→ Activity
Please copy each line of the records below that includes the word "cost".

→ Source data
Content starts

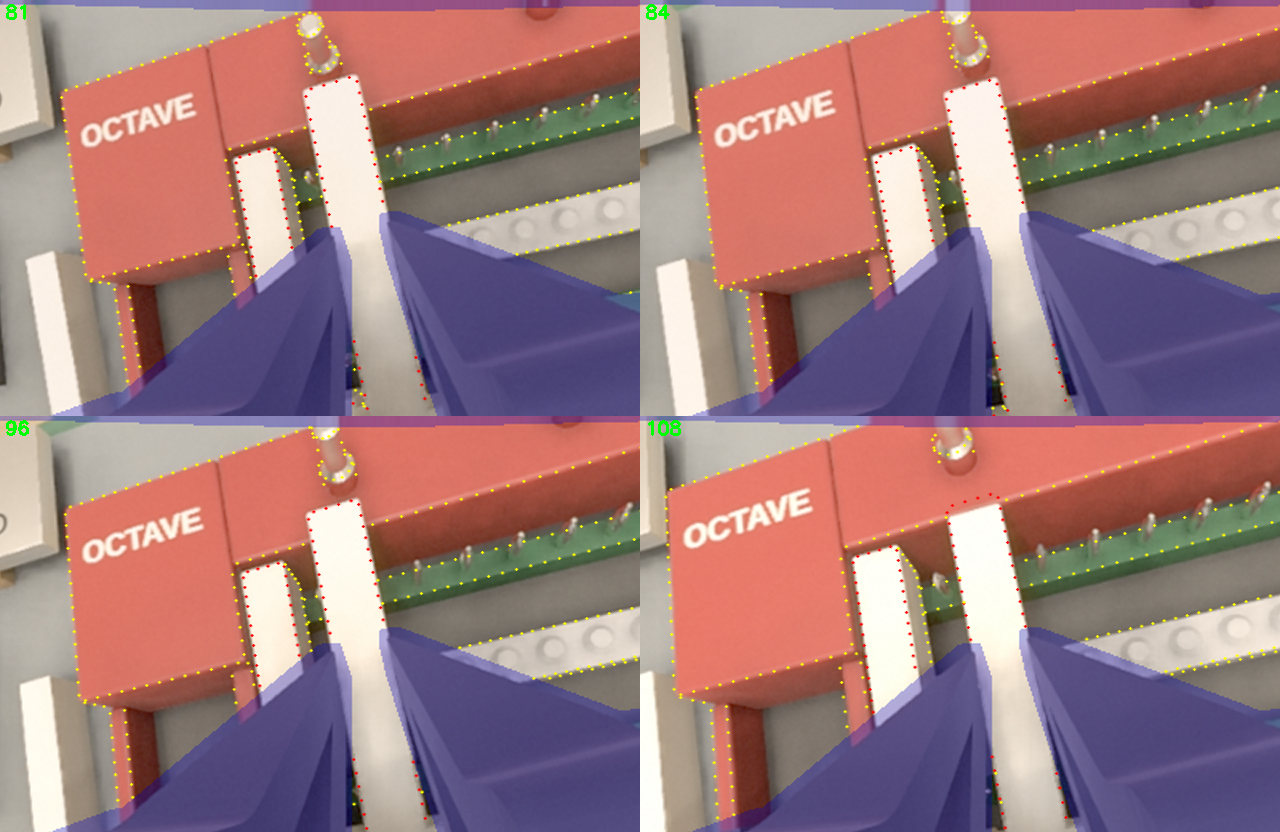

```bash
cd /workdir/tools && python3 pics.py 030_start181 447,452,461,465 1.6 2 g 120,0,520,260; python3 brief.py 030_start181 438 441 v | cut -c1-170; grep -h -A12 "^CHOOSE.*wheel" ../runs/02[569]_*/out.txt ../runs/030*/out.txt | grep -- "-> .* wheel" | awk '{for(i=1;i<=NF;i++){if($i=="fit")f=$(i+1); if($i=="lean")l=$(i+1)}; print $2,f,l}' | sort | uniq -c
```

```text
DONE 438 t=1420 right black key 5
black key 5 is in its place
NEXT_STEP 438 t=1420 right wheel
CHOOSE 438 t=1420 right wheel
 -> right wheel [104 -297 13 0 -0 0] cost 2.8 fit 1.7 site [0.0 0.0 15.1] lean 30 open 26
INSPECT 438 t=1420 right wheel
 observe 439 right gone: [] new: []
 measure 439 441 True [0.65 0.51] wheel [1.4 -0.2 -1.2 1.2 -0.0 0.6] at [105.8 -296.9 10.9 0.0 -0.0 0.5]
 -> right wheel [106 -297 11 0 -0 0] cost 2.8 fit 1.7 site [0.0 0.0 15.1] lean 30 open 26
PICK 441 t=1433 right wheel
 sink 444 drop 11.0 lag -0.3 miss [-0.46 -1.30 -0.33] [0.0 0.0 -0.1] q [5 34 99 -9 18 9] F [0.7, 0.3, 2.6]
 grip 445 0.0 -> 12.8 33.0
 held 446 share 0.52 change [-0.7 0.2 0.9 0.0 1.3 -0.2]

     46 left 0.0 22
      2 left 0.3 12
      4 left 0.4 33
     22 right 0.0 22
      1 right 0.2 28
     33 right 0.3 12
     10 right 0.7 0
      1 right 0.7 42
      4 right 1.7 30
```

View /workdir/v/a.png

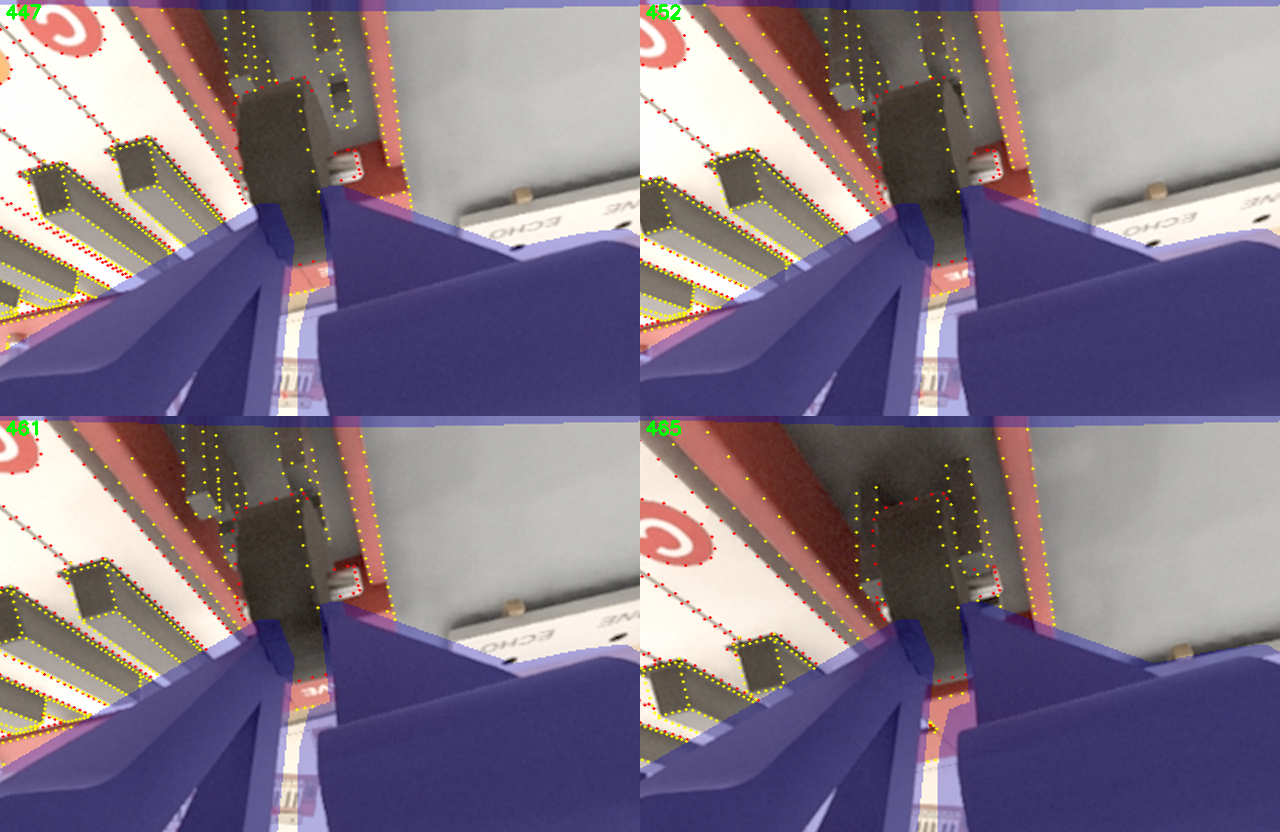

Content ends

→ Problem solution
 -> right wheel [104 -297 13 0 -0 0] cost 2.8 fit 1.7 site [0.0 0.0 15.1] lean 30 open 26
 -> right wheel [106 -297 11 0 -0 0] cost 2.8 fit 1.7 site [0.0 0.0 15.1] lean 30 open 26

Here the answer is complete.